Даты жизни: 09.05.2022 – 08.06.2023
Диагноз: Тяжелое гипоксически-ишемическое, метаболическое поражение центральной нервной системы, тотальная кистозная трансформация полушарий головного мозга
«Пашуля родился 9 мая 2022 года. Во время ожидания сильно нервничали, потому что на УЗИ увидели косолапую ножку и два сосуда в пуповине. По словам мужа, я была настолько в шоковом состоянии, что даже ему ни слова не сказала, просто вылетела на улицу, и он меня догонял уже там. Мы очень переживали вплоть до разговора с врачом в больнице имени святого Владимира, но врачи заверили, что ничего страшного, ножку поправим, а за состоянием просто будем пристальнее наблюдать, поэтому весь последний месяц ежедневно (кроме воскресенья) мы ходили на КТГ (кардиотокографию. – Прим. ред.). Перед родами ставили обвитие, иногда двукратное, но тоже никакой паники не было, кесарево сечение не назначали. К концу 42-й недели положили в роддом и 8 мая начали стимулирование. Планировались партнёрские роды, и всё шло по плану до постановки эпидуральной анестезии, но процесс встал на раскрытии 6,5 см. Стимулирование окситоцином ухудшило показатели сына на КТГ, и было принято решение об экстренном кесаревом сечении.
В итоге в 19:32 Паша родился с тугим трёхкратным обвитием вокруг шеи и двукратным – вокруг живота. Оценка по Апгар – 8/9, ножка косолапит, ребёнок в целом здоров. Первые часы он провёл с папой, потом на ночь нас разделили (меня – в интенсивную терапию после операции, Пашу – не знаю куда). Встретились мы примерно в 10 утра на следующее утро. Первые сутки всё было, как по книжке, мы привыкали друг к другу. На вторые сутки (11 мая) пришли штатные врачи (9-го и 10-го были дежурные, так как праздники), взяли анализы у Паши, и что-то им не понравилось, сказали, что не выпишут на 5-й день, как остальных. У Паши появилась атония в ручках (висели, как тряпочки), меня это очень беспокоило. Он постоянно спал, было тяжело разбудить на кормление. Звала сначала медсестру, мне сказали, что ему холодно. Потом пришла неонатолог, послушала Пашу и сказала, что ей не нравится сердце, оно „как-то пристукивает“ (позже выяснится, что во время беременности ни на одном из УЗИ не обратили внимания на два дефекта – межжелудочковой и межпредсердной перегородок в сердце). Вечером, ближе к 20 часам, у меня была почти истерика из-за тряпичных ручек, ко мне прислали дежурного реаниматолога, который после осмотра сказал: „Передайте мужу, пусть принесёт коньяка вам. Ребёнок у вас нормальный, ест и спит, что вам ещё надо? И вообще, у него писюн неправильно сформирован, в год, может быть, понадобится операция по урологии, думайте теперь об этом“, – хотя там всё было нормально, и никто потом больше эту тему вообще не поднимал.

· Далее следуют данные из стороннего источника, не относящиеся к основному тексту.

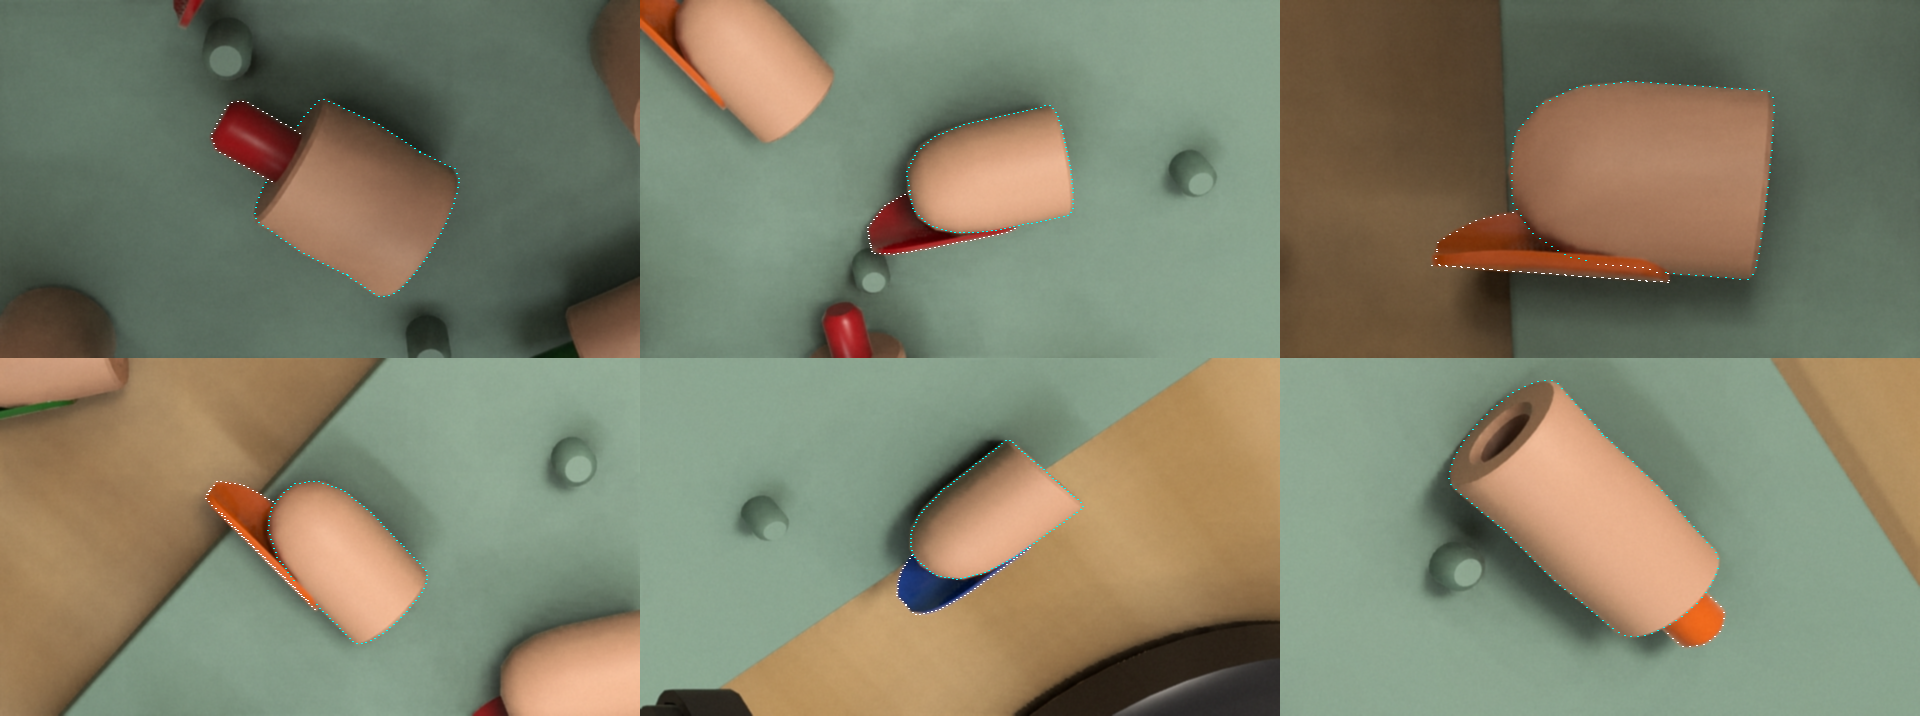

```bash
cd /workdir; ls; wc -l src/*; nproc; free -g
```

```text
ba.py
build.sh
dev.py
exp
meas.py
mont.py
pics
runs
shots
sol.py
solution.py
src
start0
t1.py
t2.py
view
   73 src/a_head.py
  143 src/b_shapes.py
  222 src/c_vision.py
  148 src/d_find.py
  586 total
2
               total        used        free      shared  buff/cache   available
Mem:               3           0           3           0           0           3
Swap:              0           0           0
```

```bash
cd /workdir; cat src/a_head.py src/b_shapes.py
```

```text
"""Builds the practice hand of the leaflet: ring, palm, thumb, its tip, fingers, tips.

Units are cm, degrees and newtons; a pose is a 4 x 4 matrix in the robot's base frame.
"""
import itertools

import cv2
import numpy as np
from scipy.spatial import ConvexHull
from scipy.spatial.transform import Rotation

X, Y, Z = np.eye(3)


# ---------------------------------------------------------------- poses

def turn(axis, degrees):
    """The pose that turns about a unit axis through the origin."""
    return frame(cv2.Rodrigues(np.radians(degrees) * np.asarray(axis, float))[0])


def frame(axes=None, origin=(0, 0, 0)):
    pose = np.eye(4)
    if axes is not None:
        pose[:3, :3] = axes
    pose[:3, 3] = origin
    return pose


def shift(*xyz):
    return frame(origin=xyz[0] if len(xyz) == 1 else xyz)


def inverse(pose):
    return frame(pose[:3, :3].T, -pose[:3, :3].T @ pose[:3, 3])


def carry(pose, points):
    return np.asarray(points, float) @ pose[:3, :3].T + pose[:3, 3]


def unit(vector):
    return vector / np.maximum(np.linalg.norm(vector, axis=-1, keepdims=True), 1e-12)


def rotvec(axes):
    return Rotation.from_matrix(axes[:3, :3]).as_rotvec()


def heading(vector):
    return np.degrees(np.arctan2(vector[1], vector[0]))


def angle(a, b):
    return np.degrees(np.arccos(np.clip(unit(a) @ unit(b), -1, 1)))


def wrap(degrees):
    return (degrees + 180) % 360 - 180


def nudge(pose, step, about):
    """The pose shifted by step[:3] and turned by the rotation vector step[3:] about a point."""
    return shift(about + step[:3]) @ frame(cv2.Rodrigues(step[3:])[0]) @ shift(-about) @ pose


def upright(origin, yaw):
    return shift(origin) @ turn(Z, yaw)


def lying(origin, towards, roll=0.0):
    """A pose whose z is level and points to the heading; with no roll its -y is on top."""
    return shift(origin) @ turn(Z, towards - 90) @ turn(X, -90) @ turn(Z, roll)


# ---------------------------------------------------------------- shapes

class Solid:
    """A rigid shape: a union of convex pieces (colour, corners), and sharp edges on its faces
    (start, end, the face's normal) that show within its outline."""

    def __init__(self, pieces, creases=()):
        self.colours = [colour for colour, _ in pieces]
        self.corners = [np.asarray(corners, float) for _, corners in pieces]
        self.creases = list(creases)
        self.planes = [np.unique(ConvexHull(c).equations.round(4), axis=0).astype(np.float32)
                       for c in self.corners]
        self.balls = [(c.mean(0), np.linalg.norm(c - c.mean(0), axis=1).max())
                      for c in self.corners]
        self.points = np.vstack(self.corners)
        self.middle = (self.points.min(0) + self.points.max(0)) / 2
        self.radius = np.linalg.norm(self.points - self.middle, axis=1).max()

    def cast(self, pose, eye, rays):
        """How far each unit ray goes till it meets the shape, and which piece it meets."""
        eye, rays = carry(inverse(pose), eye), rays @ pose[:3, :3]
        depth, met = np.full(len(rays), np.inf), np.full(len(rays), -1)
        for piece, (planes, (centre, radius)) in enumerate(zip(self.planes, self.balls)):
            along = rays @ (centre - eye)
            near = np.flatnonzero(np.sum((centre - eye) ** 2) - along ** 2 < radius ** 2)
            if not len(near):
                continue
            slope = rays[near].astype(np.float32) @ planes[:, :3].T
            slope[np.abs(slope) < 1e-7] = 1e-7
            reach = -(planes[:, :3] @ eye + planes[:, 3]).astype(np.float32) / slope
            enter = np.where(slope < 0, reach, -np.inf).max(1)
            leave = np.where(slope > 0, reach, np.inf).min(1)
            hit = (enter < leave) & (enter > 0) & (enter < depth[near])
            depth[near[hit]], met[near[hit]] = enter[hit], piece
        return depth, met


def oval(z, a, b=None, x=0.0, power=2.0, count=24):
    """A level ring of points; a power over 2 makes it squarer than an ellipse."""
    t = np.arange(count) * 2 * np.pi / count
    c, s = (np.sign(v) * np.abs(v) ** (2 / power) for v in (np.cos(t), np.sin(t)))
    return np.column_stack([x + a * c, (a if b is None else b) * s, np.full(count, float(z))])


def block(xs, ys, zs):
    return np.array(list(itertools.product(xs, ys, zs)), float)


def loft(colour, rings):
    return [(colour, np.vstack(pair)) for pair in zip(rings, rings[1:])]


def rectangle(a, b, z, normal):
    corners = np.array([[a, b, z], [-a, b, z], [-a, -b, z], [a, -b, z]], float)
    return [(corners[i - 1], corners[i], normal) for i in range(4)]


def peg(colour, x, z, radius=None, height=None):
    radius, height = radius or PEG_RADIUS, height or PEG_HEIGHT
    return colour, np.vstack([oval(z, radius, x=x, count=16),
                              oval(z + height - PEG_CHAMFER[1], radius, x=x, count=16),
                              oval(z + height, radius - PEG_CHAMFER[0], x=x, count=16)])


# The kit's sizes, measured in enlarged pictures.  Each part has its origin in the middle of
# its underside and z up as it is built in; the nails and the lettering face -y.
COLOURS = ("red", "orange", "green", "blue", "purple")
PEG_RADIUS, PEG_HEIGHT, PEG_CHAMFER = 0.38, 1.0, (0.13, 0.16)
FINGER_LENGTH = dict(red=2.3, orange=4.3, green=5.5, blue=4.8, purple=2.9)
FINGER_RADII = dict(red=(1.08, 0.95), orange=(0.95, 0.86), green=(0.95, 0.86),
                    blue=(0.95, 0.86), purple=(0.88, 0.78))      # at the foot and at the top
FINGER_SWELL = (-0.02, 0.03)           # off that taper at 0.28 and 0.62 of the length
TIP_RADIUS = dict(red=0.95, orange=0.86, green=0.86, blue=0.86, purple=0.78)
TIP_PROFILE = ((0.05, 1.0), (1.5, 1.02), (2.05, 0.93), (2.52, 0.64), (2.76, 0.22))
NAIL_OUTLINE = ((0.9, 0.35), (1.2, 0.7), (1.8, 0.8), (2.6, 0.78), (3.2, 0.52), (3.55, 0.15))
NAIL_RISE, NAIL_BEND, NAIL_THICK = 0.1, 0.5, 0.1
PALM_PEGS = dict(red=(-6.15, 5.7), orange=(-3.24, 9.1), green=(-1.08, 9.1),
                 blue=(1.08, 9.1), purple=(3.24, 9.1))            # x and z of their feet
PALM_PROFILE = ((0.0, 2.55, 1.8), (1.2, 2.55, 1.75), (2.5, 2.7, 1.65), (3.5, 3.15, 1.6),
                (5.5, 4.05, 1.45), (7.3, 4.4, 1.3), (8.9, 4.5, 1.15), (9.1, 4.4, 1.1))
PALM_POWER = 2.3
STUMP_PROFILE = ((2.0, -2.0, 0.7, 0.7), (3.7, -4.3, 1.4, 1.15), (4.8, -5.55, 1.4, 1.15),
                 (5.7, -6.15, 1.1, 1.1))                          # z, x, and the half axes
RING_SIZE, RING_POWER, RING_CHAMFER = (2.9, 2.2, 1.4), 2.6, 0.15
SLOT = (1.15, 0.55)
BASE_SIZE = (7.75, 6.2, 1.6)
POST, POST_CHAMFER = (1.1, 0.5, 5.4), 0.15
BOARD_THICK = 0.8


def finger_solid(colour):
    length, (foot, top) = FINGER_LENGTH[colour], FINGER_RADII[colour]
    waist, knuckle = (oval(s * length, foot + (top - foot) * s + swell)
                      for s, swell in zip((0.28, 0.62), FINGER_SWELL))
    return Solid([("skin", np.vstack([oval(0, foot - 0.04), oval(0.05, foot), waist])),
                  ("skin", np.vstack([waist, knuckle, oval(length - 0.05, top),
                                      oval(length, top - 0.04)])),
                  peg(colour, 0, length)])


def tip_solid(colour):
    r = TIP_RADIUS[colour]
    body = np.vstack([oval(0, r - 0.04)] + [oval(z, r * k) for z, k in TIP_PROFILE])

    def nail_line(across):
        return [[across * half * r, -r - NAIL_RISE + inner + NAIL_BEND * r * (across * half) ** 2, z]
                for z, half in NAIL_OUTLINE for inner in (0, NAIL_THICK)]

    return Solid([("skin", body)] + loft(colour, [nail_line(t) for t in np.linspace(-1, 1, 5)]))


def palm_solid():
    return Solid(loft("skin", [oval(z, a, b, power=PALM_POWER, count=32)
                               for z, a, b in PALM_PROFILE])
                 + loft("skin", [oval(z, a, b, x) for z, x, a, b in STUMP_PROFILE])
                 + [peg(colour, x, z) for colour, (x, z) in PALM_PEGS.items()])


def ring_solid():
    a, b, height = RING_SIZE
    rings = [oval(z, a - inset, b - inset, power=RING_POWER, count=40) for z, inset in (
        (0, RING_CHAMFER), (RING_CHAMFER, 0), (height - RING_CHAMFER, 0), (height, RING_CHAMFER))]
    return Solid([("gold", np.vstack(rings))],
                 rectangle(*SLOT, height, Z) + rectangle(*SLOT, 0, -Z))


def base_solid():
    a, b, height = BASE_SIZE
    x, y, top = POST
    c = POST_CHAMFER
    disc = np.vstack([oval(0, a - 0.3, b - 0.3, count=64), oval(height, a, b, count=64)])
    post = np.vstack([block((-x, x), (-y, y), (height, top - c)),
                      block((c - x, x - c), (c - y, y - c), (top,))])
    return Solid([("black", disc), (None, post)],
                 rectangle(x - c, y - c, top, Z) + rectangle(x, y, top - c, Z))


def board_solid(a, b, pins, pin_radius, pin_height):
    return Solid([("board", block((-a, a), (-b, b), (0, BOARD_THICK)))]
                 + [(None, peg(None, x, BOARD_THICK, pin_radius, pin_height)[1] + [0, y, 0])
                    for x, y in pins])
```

Ирония в том, что именно этот реаниматолог в 9:25 12 мая будет откачивать Пашу после остановки дыхания. Это произошло до ужаса тихо, и, если бы я в этот момент не держала его на руках, боюсь, что заметила бы это слишком поздно. В причинах значится „гипоксия и гипогликемия“. Что их вызвало, непонятно (гипогликемию конкретно). Дальше –реанимация, в 12 часов он ещё реагировал и глазки открывал, к 15-ти ввели в кому на „Трамадоле“ из-за повторяющихся судорог. 14 мая в 6 утра повторился приступ с остановкой дыхания, и дальше...
Месяц мы практически жили там, каждый раз уходили оттуда как в последний. Однажды врачи вообще сказали, что счёт идёт на часы, это было очень тяжело. За это время врачи диагностировали повреждения почти всех систем органов и нашли тромб. Лечить предстояло практически всё кроме печени – она пострадала слабее всего, и, по прогнозам, она восстановилась бы сама. Нас удалось перевести в Морозовскую больницу за это время, вывести Пашу из комы через 17 дней, и 8 июня после стабилизации на тониках Пашу отвезли на МРТ (магнитно-резонансную томографию. – Прим. ред.) головного мозга. Этот момент можно считать переломным, потому что именно тогда прозвучало: „Тотальное поражение головного мозга, нет ни правого, ни левого полушарий, немного пострадал мозжечок, сохранён ствол“. Я не стесняюсь того, что первое, что я спросила, было: „А зачем тогда всё это? Зачем пытаться его стабилизировать, если прогнозы – максимум 6 месяцев, любая ОРВИ смертельна“. На это врач ответил: „Ну, мы же не звери“.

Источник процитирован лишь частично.